For now, the Pilots just need to get healthy enough so they can fully fill the scout team with players.

Legans, who played three seasons at Cal and was an All-WAC second teamer in his senior year at Fresno State in 2004, was He has been known to occasionally jump into a drill to demonstrate, which he said he had even done the day before the tear.

And knowing he might play, of course he stretched, right?

“Forty-four, out of shape, overweight,” he says. “Why would you stretch?”

He officially says goodbye to the scout team. He has now torn both Achilles tendons and the other a few years ago playing one-on-one with his players.

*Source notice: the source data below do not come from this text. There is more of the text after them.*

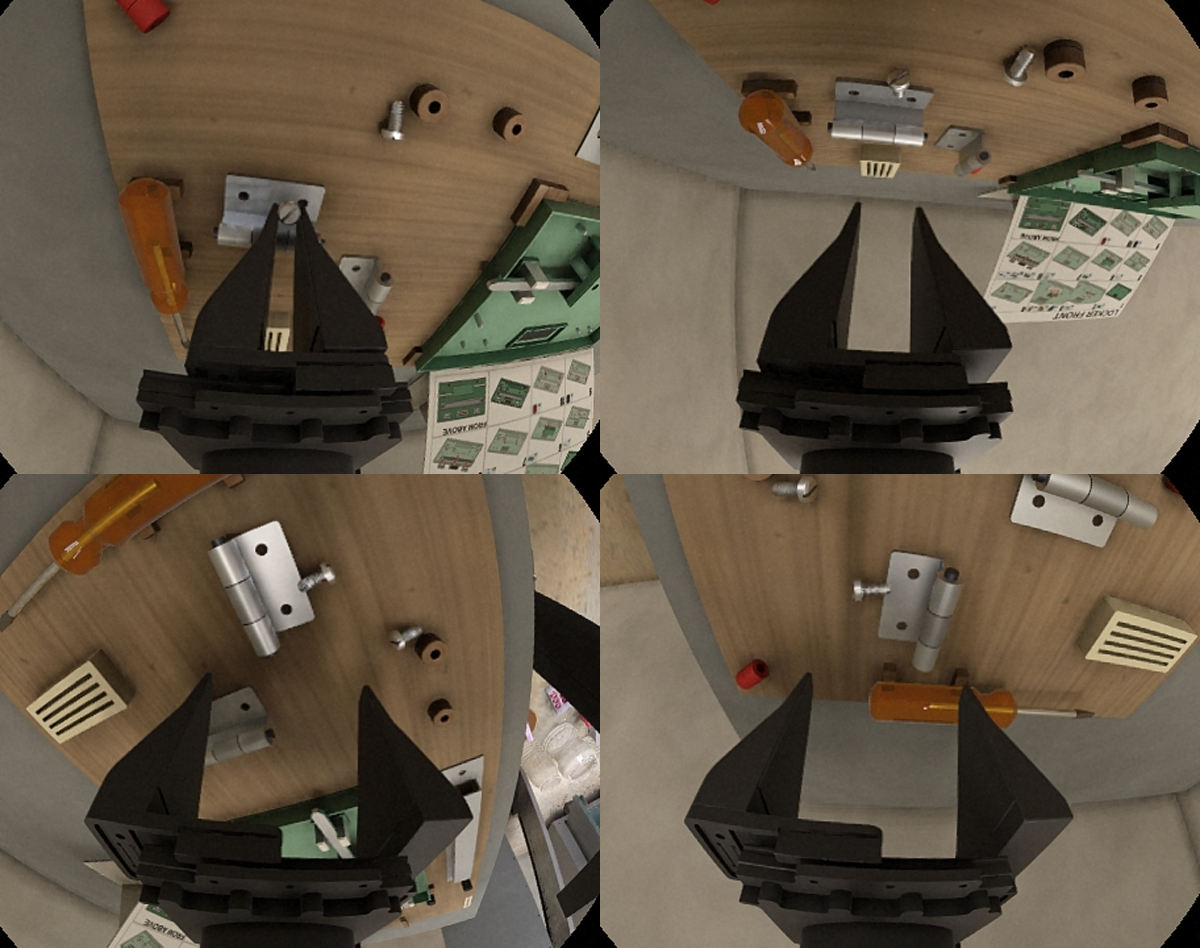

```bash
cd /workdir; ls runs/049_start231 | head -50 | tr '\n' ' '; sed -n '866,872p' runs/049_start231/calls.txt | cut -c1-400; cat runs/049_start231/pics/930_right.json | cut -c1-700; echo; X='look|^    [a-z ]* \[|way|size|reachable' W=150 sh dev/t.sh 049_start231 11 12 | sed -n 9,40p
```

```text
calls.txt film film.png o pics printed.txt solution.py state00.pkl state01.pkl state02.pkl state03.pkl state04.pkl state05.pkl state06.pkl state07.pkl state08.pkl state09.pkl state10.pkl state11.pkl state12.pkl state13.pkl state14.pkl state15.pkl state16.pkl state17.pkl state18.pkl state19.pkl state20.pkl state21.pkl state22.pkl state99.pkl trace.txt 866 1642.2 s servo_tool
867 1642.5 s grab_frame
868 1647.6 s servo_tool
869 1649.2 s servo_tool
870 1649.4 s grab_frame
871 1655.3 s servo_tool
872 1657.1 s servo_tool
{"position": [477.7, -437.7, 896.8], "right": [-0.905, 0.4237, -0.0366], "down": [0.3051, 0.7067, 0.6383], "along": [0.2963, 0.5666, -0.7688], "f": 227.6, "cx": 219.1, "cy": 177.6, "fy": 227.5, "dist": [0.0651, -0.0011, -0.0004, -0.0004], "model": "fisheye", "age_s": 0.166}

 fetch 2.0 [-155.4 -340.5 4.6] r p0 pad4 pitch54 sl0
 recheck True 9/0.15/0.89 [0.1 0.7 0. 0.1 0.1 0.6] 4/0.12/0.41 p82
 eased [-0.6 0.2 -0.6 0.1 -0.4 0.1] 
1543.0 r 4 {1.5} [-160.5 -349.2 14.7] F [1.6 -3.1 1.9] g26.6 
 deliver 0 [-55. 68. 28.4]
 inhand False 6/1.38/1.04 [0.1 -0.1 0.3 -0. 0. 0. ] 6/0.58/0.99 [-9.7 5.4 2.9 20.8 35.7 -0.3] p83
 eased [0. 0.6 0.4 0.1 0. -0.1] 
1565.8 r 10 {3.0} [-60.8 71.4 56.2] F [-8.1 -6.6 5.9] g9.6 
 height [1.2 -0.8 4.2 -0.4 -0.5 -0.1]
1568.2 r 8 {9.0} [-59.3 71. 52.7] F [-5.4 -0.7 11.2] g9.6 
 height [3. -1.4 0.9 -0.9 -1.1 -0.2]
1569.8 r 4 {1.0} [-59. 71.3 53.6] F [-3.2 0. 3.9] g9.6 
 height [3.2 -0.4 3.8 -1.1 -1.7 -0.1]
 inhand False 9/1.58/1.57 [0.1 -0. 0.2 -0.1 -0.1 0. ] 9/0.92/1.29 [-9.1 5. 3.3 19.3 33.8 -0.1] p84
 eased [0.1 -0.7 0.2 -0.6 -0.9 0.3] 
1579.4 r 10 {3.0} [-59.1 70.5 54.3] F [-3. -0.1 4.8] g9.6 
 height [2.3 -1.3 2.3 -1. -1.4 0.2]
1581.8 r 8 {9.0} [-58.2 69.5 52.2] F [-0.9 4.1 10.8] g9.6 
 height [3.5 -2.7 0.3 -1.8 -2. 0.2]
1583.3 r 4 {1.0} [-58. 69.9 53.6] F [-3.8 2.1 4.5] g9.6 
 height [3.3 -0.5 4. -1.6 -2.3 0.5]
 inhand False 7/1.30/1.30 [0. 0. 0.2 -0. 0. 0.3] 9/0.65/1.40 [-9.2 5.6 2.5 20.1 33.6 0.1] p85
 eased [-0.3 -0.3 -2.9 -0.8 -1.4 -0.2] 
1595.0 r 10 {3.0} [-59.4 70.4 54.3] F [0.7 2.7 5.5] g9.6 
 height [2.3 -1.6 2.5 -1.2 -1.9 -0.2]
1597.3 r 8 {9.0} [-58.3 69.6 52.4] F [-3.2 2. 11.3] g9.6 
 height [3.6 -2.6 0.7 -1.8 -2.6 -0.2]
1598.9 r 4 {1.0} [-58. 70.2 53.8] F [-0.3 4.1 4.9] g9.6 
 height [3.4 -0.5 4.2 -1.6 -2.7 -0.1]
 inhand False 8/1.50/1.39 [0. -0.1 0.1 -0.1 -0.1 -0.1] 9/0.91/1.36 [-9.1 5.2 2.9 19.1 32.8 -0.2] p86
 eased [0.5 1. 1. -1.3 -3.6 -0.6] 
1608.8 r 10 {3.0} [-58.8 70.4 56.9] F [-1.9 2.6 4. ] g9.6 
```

He has not had it surgically repaired, and he will not have it surgically repaired.

Instead, an alarm goes off every day at noon so he can take blood thinners – “like an old, old man,” he says – and in three weeks, walk into a trunk and leave the scooter behind.

“That roller is the death of me,” he said. “I’ve got so many cuts and stuff when I fall off this thing, man. It’s not ideal.”

On Saturday, Portland will try to make it two in a row when it hosts Seattle. And as for Legans’ plan to sit down?

No chance, he says.

It is good luck to stand on one foot.